Heme oxygenase substrates acutely lower blood pressure in hypertensive rats

R. A. Johnson, M. Lavesa, K. DeSeyn, M. J. Scholer and A. Nasjletti
Department of Pharmacology, New York Medical College, Valhalla 10595, USA.

Heme oxygenase catalyzes the metabolism of heme to biliverdine, free iron, and carbon monoxide. The current study was designed to determine if treatment with the heme oxygenase substrates heme-L-arginate or heme-L-lysinate, to stimulate formation of heme oxygenase products, can lower blood pressure in the rat. Heme-L-arginate (45 mumol/kg ip) and heme-L-lysinate (45 mumol/kg ip) acutely lowered blood pressure in awake spontaneously hypertensive rats (SHR) by approximately 35 mmHg. For both heme oxygenase substrates, this effect was blunted by pretreatment with an inhibitor of heme oxygenase, zinc deuteroporphyrin 2,4-bis glycol. Heme-L-lysinate also lowered arterial pressure in deoxycorticosterone acetate-salt hypertensive rats and in rats with phenylephrine-induced hypertension, indicating that the vasodepressive actions of heme may be extended to other hypertensive models.
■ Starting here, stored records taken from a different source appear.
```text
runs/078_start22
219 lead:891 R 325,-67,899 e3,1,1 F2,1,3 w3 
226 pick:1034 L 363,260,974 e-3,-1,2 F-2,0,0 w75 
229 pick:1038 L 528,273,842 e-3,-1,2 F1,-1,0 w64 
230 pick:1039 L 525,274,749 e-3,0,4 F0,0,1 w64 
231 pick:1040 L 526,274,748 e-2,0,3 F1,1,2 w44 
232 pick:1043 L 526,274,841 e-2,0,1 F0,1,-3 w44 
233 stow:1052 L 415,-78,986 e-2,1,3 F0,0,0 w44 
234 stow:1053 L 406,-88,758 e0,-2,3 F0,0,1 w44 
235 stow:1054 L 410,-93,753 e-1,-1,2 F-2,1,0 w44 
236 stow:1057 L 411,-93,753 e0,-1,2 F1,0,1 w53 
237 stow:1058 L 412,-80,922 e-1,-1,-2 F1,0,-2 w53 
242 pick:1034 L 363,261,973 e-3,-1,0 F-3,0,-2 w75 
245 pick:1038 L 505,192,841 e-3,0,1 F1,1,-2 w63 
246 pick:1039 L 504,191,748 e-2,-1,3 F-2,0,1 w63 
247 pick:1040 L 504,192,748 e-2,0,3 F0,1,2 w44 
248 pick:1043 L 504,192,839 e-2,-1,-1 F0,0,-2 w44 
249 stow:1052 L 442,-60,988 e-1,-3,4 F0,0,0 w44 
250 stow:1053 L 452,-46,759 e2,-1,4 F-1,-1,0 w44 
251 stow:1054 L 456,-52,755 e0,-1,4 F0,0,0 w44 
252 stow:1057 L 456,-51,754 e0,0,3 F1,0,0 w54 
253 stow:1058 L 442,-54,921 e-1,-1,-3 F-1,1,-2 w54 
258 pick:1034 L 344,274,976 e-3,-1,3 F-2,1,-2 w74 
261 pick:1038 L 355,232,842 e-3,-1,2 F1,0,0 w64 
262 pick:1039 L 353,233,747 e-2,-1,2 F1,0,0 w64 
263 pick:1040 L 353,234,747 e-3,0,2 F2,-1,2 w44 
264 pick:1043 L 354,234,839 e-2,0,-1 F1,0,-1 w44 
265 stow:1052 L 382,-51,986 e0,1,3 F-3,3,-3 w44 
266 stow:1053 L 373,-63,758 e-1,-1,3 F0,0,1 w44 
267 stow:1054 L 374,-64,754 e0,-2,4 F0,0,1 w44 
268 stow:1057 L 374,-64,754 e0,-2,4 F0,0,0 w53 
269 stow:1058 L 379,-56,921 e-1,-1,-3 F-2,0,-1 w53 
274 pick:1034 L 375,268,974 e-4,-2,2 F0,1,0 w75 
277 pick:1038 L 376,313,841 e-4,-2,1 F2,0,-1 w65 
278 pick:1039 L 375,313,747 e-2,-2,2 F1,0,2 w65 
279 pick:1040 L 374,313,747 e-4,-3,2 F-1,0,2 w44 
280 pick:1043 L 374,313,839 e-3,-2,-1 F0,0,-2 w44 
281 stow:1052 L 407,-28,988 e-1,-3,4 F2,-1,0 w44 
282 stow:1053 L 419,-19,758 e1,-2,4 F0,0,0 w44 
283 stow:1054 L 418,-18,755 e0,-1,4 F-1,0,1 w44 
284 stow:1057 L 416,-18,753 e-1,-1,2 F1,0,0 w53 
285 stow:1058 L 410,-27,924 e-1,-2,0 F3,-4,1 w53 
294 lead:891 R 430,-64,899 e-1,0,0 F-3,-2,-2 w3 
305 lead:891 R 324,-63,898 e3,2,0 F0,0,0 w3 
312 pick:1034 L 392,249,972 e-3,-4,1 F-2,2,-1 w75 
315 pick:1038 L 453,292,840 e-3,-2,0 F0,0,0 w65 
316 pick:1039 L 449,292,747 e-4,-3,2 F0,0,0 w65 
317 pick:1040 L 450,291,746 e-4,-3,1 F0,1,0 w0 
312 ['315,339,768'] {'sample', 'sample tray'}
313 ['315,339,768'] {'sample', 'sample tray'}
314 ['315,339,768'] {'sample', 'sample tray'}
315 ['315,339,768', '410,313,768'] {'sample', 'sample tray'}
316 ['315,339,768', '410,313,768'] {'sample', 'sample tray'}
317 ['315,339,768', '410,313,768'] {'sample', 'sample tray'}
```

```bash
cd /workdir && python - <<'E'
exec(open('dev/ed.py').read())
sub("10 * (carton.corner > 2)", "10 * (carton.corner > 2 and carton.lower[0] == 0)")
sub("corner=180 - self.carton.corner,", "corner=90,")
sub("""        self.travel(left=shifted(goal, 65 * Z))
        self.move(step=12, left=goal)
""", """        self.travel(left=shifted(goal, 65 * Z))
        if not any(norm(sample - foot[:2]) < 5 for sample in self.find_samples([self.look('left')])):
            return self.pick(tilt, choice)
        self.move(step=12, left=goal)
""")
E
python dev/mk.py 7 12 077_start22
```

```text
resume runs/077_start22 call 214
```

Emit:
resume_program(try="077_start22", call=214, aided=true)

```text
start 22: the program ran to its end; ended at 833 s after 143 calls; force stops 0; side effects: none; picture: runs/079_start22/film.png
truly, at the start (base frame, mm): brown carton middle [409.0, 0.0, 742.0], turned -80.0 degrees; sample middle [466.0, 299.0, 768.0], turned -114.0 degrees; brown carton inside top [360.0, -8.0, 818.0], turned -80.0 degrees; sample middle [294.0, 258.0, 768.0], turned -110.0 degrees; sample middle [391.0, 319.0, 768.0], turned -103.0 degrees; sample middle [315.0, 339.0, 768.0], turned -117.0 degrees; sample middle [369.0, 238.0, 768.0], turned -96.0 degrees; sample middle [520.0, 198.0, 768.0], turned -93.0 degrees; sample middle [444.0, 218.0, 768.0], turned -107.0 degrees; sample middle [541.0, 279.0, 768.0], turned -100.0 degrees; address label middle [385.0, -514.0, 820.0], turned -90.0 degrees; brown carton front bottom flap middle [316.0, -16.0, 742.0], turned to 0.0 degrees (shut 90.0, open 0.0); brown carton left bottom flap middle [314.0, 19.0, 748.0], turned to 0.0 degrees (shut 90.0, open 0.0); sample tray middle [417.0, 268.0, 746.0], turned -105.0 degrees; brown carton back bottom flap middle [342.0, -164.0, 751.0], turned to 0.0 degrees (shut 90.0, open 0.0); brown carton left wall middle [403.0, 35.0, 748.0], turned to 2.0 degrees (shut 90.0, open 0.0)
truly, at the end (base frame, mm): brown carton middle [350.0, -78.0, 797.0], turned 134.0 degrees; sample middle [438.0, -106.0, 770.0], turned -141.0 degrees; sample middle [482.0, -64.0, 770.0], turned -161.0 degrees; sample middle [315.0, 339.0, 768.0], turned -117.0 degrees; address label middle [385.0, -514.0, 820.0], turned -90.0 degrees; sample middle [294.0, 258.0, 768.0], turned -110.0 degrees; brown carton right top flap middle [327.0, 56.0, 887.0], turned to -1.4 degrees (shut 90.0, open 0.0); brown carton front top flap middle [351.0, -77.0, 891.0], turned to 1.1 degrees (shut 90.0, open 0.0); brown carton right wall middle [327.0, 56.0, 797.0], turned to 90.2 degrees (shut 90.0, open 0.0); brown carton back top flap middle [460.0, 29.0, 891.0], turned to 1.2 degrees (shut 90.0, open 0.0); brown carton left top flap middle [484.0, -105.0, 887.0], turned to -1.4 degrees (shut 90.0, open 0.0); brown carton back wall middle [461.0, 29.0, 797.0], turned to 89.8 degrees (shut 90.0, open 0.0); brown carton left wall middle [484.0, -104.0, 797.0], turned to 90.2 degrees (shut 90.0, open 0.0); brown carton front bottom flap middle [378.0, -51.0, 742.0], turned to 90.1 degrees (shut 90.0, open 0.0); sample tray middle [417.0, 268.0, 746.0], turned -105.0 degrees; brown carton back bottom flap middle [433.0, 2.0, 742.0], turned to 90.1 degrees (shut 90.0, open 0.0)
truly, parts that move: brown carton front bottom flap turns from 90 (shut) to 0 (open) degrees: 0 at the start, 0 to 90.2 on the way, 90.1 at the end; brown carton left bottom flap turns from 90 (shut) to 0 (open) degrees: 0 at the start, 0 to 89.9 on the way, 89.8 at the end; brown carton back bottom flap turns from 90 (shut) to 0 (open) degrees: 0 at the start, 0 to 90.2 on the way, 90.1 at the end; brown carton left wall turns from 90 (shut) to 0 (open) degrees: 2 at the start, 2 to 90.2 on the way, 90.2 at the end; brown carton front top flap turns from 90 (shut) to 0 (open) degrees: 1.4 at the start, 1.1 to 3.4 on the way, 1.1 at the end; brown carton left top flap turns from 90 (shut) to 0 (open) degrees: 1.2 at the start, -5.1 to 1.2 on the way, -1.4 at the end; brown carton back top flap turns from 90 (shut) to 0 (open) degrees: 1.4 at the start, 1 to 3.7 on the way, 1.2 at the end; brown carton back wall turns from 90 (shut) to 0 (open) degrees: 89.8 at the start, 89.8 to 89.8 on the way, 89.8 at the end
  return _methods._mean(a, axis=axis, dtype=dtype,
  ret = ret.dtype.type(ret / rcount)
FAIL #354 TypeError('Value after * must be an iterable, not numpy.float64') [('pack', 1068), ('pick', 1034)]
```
However, neither heme-L-arginate nor heme-L-lysinate decreased blood pressure in normotensive controls. The heme oxygenase product biliverdine did not lower blood pressure in SHR, and the vasodepressive actions of heme-L-lysinate were unaffected by pretreatment with deferoxamine to chelate free iron. Carbon monoxide (12 ml/kg ip) lowered blood pressure in SHR and in rats made hypertensive by phenylephrine infusion, had no effect on blood pressure in Wistar-Kyoto rats, and elicited only a modest vasodepressive response in normotensive Sprague-Dawley rats. We conclude that heme-bearing preparations can lower blood pressure in hypertensive rats, presumably via heme oxygenase-mediated formation of carbon monoxide.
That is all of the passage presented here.